Once physicists started accelerating particles to high energies in the 1930s, it didn’t take them long to think of a killer app for this new technology: zapping tumors.
Standard radiation treatments, which had already been around for decades, send X-rays straight through the tumor and out the other side of the body, damaging healthy tissue both coming and going. But protons and ions — atoms stripped of electrons — slow when they hit the body and come to a stop, depositing most of their destructive energy at their stopping point. If you tune a beam of protons or ions so they stop inside a tumor, you can deliver the maximum dose of radiation while sparing healthy tissue and minimizing side effects. This makes it ideal for treating children, whose developing bodies are particularly sensitive to radiation damage, and for cancers very close to vital tissues such as the optic nerves or spinal cord.

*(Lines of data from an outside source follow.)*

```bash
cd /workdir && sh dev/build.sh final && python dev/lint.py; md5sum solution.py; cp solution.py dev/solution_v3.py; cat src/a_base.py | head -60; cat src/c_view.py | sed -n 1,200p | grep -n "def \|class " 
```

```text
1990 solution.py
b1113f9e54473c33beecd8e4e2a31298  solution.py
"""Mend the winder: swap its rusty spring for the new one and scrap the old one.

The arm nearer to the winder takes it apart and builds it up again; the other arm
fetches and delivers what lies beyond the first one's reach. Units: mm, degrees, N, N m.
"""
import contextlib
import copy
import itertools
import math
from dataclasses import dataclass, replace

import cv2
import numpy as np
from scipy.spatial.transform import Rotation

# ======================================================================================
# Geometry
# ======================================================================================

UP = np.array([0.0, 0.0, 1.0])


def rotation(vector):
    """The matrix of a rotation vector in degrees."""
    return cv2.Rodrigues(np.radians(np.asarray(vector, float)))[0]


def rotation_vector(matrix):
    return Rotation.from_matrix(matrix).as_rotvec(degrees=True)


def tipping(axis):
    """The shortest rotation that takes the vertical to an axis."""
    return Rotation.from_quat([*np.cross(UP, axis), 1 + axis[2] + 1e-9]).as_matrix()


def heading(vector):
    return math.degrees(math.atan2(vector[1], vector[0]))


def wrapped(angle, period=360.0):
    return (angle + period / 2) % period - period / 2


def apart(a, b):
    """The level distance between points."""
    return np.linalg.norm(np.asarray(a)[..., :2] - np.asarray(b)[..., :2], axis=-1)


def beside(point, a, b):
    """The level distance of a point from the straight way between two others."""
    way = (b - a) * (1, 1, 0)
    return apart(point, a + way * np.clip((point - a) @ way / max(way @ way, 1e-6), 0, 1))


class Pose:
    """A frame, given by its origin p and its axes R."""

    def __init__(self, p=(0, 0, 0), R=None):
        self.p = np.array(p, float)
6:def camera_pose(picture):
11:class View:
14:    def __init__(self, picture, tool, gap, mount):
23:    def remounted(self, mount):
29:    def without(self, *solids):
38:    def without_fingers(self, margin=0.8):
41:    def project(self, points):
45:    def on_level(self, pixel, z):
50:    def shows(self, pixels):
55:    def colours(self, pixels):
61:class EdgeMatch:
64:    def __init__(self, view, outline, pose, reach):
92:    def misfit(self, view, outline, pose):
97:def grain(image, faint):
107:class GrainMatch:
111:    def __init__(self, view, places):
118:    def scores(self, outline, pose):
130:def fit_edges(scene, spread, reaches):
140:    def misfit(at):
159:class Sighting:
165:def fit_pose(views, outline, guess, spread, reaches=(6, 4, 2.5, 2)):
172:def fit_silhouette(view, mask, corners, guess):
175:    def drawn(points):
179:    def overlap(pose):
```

Today, nearly 70 years after American particle physicist Robert Wilson came up with the idea, proton therapy has been gaining traction worldwide and in the United States, where 14 centers are treating patients and nine more are under construction. Ions such as carbon, helium and oxygen are being used to treat patients in Germany, Italy, China and Japan. More than 120,000 patients had been treated with various forms of charged-particle therapy by the end of 2013, according to the Particle Therapy Co-Operative Group.
New initiatives from CERN research center in Europe and the Department of Energy and National Cancer Institute in the United States are aimed at moving the technology along, assessing its strengths and limitations and making it more affordable.
And physicists are still deeply involved. No one knows more about building and operating particle accelerators and detectors. But there’s a lot more to know. So they’ve been joining forces with physicians, engineers, biologists, computer scientists and other experts to make the equipment smaller, lighter, cheaper and more efficient and to improve the way treatments are done.
“As you get closer to the patient, you leave the world accelerator physicists live in and get closer to the land of people who have PhDs in medical physics,” says Stephen Peggs, an accelerator physicist at Brookhaven National Laboratory.
“It’s alignment, robots and patient ergonomics, which require just the right skill sets, which is why it’s fun, of course, and one reason why it’s interesting — designing with patients in mind.”